Worried your readers may be confused about who is tweeting? CoTweet lets you set up handles for each user (such as ~Lucy or ^LN), and these will be automatically appended to your tweets if you want.
(Yes, you can remove people from your account if you need to).
All the usual functions are available: I can send a direct message to each individual tweeter that comes up, or @reply them, retweet their message or email that tweet to someone for action – if I didn’t want to just assign the tweet to them inside CoTweet. Perhaps they’re not Twittering for my company but still have an interest in what’s being said?
CoTweet lets me schedule tweets to go out later. Yes, I know this is available as functionality elsewhere – but if I can get it all in one place, why look outside? A full-service system is what you need if you’re under pressure.
Plus – and importantly if you have multiple staff using the same account – scheduling tweets means that you can see if someone has already scheduled a tweet on the topic you’re thinking to mention. That way, people who follow your account don’t get three tweets in a row making a special offer!
When you’ve read and actioned a message, you can archive it so that you have a record, and to clean up the stream of tweets. I’m not sure whether they have plans for an internal search – I can see that if you handled thousands of messages, and needed to find one from a couple of months ago, it might be nice to be able to search your archive.
And I can see a list of messages I sent, rather than have them bundled with incoming direct messages, as Tweetdeck does it. I can see what my co-authors sent too, identified by sender. (Control freak? Me? I just think that might be useful…)
Interestingly, I can choose to cross-tweet, if I wanted: as the owner of multiple accounts, I can choose to send out the same tweet on each of them.
Keeping track of Twitter activity and customer management
Suppose I wanted to keep track of my keywords and brand mentions …
The search function is great – I can do multiple searches (e.g. for governance, csr, and IR) and each set of results comes up in a separate stream on the same page. I’m not sure what the maximum number of searches would be – I tried 6, and had to sideways-scroll after 4 – but each separate search can be refreshed to get the latest tweets on each topic, and I can easily subscribe to an RSS feed for each of those searches.

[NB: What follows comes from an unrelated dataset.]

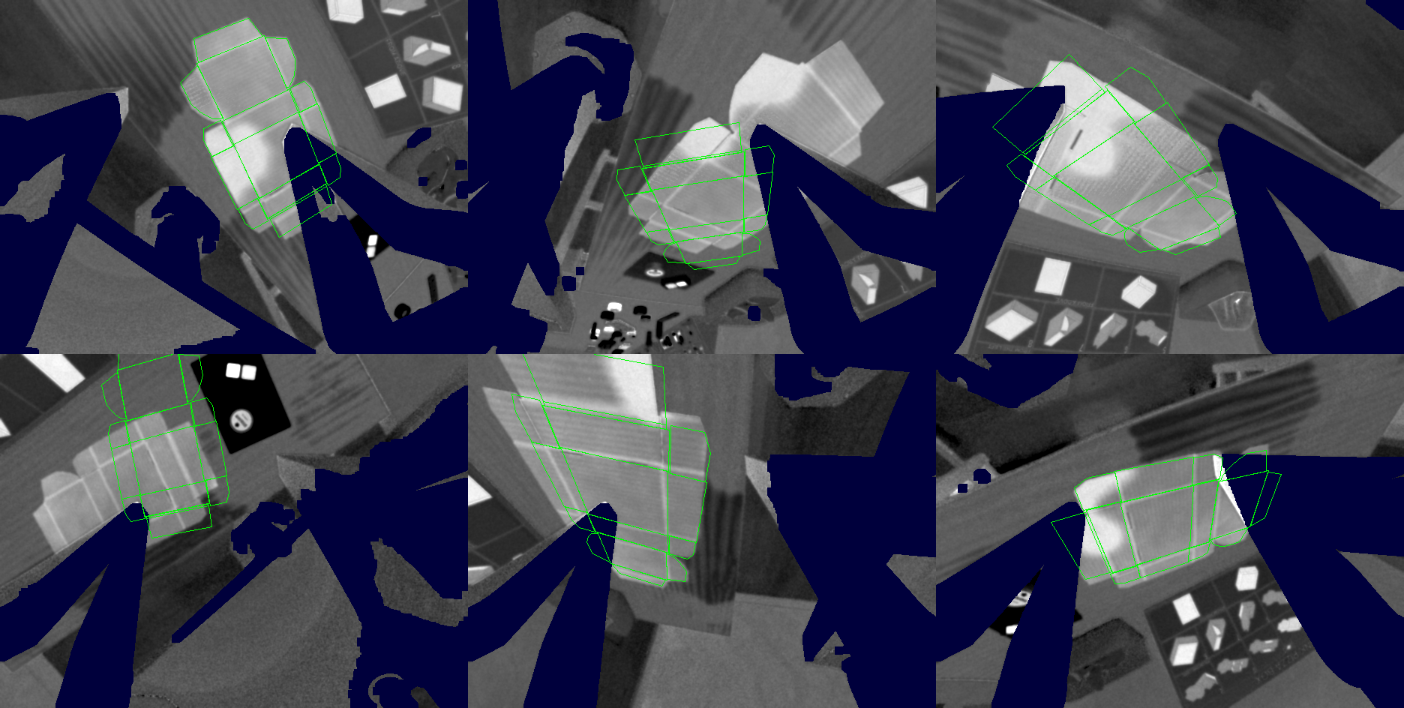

However, it doesn’t retain the searches you set up if you logout, unlike Tweetdeck, which reloads the search panes. And it would be nice if the search panes auto-refreshed.
I can find more information about interesting people who come up in those searches, or even for any given user: their profile and their updates and – if relevant – the conversations I’ve had with them on Twitter; and, potentially even more usefully, I can add notes to myself (or, presumably, to others) about that person and the conversation we had. I can see that being very useful for a business.
Any bad points?
CoTweet is still in beta, so there are bound to be things to be ironed out and a few missing elements. I’ve made some suggestions above, but there are a few additional points:
- each page is quite slow to load
- the number of followers/following is out of date, and isn’t refreshed by logging out and in again
- I’d like a desktop application that would run in Windows; there is one, I understand, for Mac
So – not yet perfect, but a really well thought through setup for business twittering. I like it.